You may think that learning research is pie-in-the-sky stuff that’s meant only for people who enjoy big words and obscure concepts. Or you may only be interested in research when you’re trying to convince your boss that your group needs to do something differently or to sign off on buying something she’s not so keen on.
It’s all about you
Actually, you should be interested in research for a lot of reasons, but the main reason is to improve your own practice. But to use it to improve your practice, you need to understand it. And over the next few months, I hope to help you do just that.
A few months ago I added the role of research director at The eLearning Guild to my plate. “Wait,” I hear you thinking. “Aren’t you an instructional designer?” Yep. And as an instructional designer I’m extremely concerned (as we all should be) with making what I do better. And research is one of the best ways to do that.
Research, you see, doesn’t have to be only pie-in-the-sky stuff that’s meant for people who enjoy big words and obscure concepts. In fact, when it’s aimed at folks in the trenches like you and me, it shouldn’t have big words or obscure concepts.

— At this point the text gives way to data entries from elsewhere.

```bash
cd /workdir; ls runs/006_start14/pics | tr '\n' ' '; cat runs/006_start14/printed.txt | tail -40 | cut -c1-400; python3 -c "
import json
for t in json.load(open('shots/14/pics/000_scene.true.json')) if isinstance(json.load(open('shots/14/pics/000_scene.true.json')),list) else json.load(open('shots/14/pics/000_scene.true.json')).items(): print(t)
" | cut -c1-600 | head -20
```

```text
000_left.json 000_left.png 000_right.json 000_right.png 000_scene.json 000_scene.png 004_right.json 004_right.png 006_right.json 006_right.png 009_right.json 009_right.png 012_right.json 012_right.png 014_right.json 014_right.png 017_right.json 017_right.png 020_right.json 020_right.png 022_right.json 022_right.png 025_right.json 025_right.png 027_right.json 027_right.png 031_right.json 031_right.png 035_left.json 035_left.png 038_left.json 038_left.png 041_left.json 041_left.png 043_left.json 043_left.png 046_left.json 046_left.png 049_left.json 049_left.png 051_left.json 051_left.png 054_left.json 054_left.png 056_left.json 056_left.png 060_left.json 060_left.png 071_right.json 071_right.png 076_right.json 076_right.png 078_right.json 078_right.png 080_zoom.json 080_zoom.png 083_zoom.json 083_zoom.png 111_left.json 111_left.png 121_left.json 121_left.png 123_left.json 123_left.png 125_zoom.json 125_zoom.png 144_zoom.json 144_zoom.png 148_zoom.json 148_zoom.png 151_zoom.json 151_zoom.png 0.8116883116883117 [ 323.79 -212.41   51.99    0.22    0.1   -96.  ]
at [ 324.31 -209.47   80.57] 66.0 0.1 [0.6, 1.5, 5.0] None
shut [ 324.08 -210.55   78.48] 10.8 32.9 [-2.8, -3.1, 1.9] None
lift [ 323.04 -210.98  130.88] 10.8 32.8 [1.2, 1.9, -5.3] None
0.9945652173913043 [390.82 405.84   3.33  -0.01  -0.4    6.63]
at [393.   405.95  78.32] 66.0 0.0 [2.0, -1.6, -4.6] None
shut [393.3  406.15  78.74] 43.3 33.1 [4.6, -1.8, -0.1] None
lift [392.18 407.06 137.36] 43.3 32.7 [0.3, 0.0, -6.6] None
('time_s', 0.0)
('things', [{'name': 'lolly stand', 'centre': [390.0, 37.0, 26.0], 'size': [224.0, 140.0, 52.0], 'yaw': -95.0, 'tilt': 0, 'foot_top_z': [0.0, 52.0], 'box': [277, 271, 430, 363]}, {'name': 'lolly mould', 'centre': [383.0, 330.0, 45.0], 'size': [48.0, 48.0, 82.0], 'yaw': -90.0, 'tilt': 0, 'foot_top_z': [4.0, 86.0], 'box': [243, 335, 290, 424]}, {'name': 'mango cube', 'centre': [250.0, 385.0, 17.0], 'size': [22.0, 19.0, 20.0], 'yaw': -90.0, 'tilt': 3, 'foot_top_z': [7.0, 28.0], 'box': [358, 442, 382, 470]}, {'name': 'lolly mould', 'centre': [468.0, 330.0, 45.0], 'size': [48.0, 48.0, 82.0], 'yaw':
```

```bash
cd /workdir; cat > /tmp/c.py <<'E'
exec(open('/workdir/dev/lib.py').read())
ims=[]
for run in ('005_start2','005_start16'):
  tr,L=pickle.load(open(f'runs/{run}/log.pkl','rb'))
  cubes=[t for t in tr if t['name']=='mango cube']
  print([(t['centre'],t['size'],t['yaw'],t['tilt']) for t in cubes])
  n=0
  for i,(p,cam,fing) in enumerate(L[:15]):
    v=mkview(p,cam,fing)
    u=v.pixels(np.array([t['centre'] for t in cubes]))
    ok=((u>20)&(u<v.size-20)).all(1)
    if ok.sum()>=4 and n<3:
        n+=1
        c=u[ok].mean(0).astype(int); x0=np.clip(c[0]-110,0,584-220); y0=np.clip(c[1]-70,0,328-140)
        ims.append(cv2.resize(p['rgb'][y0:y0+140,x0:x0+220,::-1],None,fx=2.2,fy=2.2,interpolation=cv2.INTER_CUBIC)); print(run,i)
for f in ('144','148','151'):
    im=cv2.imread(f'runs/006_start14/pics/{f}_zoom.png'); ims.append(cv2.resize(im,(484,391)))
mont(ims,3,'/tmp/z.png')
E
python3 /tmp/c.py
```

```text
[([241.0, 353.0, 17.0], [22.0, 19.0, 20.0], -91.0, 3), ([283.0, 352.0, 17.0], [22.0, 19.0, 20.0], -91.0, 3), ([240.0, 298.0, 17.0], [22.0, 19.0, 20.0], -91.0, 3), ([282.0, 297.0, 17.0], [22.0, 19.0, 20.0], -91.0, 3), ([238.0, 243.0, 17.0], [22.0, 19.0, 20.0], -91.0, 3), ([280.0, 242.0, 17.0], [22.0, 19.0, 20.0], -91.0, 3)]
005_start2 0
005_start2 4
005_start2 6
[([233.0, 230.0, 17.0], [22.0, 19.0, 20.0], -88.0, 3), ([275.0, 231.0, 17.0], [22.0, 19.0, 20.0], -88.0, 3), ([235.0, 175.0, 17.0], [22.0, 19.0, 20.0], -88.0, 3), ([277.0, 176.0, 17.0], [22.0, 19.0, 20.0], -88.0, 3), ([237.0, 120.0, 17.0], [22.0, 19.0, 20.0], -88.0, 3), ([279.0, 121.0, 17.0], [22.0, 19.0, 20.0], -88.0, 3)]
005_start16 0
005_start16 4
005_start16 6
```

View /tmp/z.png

It’s something that encompasses numerous special and everyday activities that have numerous implications for making us better at what we do. (I’ll be discussing exactly what this means for The eLearning Guild and for you next month and I think you’ll be excited to hear about what’s coming – I sure am!)
The goal: improving practice
How can research improve practice? Well, that’s easy. Let’s say a speaker at a conference session tells you, “Research shows that that there are good reasons why the narrator shouldn’t read the words that appear onscreen in an asynchronous (self-paced) eLearning course.” Now suppose this is something that is of interest to you because it’s not how your group does things. In fact, in your asynchronous eLearning, your narrators do read the words on the screen word for word. The speaker’s next slide is Figure 1.
Figure 1: Redundancy principle slide
You’re listening closely because you want to know more. She explains Mayer’s research, which found that explaining graphics with audio and redundant text may interfere with learning. (Ruth Clark explains Mayer’s Redundancy Principle among his other multimedia-research-based principles in a Learning Solutions article.)
Sadly, most learning professionals don’t really question when writers or speakers say, “Research shows…,” but they should, because not all research is as good as Mayer’s. And some research may be good but not applicable to your situation. So, as Sy Sims of the former SYMS clothing stores used to say, “An educated consumer is our best customer.”
Take, for example, the presented–as-eLearning-research shown in Figure 2.
Figure 2. eLearning research example
There are numerous problems with the presentation of supposed research in Figure 2 (these same problems appear in numerous other places as well). Although the writer cites studies, there is no bibliography at the end of the discussion so that you can easily find the actual studies cited—the author could have easily made up the studies. It makes no attempt at balance and/or to discuss the offsetting costs that occur with eLearning such as LMS, design and development, etc., so the discussion is biased. And the discussion is extremely superficial. No attempt is made to discuss studies that show when it might be worthwhile to spend money on travel costs.
In order to determine whether research is valuable to you, there are numerous things you need to take into account, such as the number of respondents, how the research was conducted, and the types of participants that were involved. In addition to bringing you the types of research you need to make decisions and improve your practice, I’ll be helping you figure out how to read research and determine if it is valuable for your purposes.
What is Research?
When you think about research, most people think of scientific research involving double-blind studies and the like. But research takes many forms, including numerous activities that include discovery, interviews, surveys, collecting useful information, and so on. What do all forms of research have in common? All seek to bring about collecting data and turning that into knowledge for the good of the community. And the Guild’s community is you!